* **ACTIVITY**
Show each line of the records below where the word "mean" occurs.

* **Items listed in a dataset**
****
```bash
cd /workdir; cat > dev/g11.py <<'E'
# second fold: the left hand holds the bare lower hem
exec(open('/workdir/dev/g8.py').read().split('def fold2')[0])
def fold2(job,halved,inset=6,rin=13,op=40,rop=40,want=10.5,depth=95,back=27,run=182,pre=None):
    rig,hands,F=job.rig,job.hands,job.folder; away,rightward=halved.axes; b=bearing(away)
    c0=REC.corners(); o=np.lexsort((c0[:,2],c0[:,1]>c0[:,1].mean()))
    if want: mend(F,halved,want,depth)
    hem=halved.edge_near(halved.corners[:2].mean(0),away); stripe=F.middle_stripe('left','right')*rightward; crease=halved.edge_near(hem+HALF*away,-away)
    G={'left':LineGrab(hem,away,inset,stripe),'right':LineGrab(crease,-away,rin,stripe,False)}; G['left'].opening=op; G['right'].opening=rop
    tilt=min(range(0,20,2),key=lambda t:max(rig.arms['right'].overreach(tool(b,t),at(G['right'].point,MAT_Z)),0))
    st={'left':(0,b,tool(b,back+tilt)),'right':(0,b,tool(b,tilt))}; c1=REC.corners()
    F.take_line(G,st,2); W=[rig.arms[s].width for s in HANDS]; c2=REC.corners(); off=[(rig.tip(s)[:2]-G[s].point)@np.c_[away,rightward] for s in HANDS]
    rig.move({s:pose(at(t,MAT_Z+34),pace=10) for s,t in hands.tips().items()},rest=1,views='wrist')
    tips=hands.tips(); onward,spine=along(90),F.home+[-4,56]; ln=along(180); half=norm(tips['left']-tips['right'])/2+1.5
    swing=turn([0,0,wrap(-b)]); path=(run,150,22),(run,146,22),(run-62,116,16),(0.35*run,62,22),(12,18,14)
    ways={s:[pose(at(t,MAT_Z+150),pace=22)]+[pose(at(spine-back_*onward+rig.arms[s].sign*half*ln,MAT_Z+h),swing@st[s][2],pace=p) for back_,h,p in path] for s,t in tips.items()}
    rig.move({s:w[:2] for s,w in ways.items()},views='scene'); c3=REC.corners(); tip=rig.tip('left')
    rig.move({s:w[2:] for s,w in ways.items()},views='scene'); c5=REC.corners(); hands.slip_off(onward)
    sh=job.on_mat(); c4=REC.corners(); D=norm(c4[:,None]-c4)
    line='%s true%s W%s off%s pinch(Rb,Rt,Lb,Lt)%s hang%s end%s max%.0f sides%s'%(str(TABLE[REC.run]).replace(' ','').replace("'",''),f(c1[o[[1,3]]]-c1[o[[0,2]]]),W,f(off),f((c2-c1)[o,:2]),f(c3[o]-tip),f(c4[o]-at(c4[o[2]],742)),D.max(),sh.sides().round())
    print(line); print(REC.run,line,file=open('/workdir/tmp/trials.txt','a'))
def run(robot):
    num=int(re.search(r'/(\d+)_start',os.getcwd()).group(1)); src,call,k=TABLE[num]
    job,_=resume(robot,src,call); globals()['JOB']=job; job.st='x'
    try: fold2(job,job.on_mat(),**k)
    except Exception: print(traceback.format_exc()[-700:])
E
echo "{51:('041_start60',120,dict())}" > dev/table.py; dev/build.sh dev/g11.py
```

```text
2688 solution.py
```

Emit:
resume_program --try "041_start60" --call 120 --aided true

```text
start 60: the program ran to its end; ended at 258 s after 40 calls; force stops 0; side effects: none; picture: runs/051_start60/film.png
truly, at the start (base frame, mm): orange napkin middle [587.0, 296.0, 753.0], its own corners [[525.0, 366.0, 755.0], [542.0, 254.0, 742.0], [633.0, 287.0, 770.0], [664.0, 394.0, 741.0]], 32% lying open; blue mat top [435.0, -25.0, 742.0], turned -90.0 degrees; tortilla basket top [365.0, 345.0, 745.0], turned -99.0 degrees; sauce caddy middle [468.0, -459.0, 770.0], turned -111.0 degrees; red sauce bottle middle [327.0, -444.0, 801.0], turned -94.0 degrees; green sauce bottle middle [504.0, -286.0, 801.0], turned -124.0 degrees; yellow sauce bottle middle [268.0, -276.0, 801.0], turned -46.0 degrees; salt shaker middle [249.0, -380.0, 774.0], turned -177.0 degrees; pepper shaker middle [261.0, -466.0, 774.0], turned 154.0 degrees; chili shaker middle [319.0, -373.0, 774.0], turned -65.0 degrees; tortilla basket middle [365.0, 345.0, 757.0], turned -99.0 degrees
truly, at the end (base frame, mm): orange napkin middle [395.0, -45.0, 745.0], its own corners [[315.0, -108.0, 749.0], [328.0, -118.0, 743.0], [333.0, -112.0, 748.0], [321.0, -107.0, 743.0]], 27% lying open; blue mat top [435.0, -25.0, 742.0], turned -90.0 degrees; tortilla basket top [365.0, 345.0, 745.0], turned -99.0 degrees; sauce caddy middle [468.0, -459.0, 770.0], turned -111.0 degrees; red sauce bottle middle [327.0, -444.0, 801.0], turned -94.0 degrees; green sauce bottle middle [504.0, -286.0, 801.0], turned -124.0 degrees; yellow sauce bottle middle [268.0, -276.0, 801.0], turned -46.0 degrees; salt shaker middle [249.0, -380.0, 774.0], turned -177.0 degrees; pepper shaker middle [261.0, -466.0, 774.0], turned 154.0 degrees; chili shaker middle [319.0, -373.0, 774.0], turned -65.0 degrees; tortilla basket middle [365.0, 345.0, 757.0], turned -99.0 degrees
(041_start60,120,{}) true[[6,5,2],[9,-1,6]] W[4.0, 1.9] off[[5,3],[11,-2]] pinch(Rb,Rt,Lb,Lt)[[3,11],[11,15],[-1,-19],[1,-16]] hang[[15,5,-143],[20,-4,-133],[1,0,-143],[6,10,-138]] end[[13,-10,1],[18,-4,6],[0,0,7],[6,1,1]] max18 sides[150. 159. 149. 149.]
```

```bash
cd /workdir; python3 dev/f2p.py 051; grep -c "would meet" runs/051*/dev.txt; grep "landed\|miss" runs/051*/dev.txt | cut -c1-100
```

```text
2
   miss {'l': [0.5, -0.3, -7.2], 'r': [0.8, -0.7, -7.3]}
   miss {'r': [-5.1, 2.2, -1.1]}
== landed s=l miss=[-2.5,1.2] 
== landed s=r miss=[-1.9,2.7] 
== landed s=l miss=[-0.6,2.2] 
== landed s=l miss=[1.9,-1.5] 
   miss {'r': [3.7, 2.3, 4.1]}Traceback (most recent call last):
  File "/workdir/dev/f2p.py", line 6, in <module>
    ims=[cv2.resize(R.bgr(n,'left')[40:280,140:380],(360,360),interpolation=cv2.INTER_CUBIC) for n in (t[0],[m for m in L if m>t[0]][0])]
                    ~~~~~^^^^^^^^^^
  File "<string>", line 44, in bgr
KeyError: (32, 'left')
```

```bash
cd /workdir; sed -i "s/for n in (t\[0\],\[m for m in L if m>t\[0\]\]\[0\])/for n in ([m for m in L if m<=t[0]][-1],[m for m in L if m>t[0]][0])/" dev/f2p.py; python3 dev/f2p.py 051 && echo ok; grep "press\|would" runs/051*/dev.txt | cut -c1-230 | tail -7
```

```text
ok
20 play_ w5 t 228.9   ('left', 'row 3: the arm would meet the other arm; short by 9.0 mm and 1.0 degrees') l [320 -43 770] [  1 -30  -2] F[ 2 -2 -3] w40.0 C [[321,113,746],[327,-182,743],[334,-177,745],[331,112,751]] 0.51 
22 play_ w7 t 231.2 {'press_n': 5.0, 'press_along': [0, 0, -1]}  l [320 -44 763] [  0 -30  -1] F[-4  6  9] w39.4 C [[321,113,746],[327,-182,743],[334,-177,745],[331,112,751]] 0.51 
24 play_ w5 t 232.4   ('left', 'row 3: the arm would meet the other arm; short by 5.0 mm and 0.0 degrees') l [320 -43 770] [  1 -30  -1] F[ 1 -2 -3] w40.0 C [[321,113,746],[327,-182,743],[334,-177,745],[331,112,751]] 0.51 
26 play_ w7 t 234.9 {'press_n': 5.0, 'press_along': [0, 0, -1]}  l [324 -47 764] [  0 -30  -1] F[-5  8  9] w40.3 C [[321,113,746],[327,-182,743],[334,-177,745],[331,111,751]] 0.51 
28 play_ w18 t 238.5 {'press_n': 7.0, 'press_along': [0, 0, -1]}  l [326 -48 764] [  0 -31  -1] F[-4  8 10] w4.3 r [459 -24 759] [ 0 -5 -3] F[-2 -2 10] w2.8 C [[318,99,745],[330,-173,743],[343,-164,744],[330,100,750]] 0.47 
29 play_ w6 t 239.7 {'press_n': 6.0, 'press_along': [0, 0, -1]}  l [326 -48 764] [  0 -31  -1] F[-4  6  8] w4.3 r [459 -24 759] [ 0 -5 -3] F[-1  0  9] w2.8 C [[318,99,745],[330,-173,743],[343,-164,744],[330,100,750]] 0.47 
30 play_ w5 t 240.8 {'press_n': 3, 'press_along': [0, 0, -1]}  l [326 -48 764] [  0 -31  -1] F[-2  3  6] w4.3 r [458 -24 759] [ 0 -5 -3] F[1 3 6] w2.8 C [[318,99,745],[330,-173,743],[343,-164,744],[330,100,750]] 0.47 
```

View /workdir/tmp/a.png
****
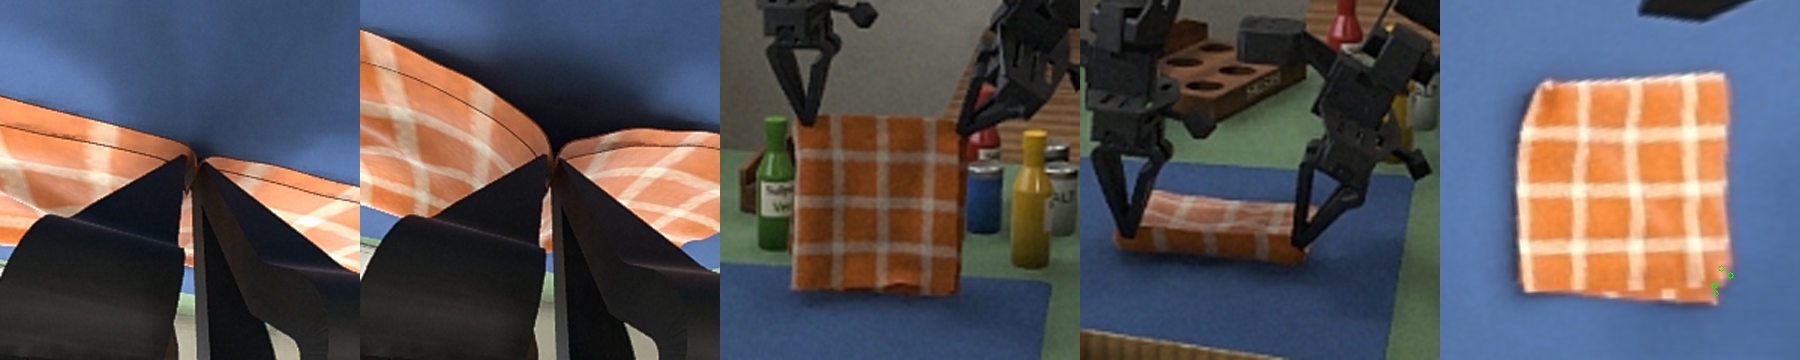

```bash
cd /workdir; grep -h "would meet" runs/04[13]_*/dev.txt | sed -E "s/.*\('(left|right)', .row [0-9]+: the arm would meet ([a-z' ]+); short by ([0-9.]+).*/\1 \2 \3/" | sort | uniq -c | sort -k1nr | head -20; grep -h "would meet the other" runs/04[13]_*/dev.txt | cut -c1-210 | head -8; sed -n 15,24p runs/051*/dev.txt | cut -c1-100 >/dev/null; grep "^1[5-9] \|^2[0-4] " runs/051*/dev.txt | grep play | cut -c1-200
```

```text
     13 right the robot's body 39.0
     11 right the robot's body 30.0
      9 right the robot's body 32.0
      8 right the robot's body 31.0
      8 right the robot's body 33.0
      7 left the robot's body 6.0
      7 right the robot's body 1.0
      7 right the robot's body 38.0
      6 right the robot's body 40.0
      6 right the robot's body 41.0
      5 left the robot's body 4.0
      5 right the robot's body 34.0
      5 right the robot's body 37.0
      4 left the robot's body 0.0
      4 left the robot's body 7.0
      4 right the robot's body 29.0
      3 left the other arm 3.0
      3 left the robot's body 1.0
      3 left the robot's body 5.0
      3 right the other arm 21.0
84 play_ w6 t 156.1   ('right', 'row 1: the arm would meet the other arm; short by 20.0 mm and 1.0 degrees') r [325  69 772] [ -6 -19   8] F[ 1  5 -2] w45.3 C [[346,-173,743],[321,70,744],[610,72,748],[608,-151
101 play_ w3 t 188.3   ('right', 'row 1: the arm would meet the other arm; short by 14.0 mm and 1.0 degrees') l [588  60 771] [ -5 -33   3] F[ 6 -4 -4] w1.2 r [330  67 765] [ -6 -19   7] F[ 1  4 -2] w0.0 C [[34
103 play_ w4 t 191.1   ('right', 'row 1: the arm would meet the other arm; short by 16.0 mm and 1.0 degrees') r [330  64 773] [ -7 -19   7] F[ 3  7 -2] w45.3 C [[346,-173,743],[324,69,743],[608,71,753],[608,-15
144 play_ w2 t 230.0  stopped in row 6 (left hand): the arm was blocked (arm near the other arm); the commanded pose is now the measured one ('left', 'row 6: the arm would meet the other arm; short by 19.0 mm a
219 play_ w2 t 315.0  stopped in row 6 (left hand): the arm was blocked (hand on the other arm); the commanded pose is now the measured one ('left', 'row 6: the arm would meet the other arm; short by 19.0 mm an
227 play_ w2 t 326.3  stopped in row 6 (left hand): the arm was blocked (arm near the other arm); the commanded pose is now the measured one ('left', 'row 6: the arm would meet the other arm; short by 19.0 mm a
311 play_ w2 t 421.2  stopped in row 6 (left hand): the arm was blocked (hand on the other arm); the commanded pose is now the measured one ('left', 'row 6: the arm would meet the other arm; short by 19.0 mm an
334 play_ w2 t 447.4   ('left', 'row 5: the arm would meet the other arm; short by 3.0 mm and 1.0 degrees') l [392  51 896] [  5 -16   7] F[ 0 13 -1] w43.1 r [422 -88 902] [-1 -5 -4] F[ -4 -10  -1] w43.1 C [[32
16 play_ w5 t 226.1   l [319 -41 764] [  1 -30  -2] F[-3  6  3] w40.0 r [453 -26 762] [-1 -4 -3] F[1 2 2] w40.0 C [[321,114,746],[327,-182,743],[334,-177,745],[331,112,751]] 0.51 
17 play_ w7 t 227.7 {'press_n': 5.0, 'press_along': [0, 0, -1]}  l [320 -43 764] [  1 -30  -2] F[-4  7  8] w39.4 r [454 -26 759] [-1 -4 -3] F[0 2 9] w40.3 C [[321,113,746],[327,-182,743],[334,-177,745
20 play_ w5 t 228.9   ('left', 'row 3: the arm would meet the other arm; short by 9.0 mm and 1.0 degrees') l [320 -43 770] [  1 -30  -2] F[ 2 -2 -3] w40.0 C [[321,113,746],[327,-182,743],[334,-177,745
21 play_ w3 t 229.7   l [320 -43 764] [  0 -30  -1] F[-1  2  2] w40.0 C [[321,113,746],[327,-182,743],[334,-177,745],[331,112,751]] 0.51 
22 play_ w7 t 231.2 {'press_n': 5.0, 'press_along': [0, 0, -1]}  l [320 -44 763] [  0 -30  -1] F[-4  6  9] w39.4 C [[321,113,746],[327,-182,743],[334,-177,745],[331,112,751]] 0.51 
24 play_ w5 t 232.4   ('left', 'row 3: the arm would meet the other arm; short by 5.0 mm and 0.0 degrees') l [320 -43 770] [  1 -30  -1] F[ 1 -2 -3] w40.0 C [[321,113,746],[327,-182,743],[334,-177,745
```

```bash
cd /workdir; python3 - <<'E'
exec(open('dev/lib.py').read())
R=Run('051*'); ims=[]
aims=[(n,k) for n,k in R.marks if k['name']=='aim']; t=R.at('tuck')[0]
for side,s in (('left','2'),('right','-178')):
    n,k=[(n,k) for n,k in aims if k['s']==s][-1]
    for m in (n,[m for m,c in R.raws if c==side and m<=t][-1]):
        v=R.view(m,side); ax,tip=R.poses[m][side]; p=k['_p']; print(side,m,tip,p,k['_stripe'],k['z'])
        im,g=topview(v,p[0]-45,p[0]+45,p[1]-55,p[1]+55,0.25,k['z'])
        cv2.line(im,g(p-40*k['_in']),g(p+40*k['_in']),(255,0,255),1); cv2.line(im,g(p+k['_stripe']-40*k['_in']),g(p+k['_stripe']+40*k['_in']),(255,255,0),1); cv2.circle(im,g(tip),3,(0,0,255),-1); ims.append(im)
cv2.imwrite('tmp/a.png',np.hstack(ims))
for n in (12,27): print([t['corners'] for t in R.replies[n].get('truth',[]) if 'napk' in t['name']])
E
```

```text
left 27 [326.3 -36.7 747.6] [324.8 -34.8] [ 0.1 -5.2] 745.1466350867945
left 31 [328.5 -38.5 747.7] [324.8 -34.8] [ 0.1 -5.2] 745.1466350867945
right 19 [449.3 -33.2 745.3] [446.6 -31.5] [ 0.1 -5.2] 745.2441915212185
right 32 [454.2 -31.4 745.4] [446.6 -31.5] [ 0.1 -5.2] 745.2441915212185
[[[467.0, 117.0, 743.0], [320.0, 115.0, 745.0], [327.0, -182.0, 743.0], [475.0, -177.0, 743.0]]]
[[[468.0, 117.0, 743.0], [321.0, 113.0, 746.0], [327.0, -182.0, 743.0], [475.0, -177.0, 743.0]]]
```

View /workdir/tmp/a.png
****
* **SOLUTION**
    c0=REC.corners(); o=np.lexsort((c0[:,2],c0[:,1]>c0[:,1].mean()))
    hem=halved.edge_near(halved.corners[:2].mean(0),away); stripe=F.middle_stripe('left','right')*rightward; crease=halved.edge_near(hem+HALF*away,-away)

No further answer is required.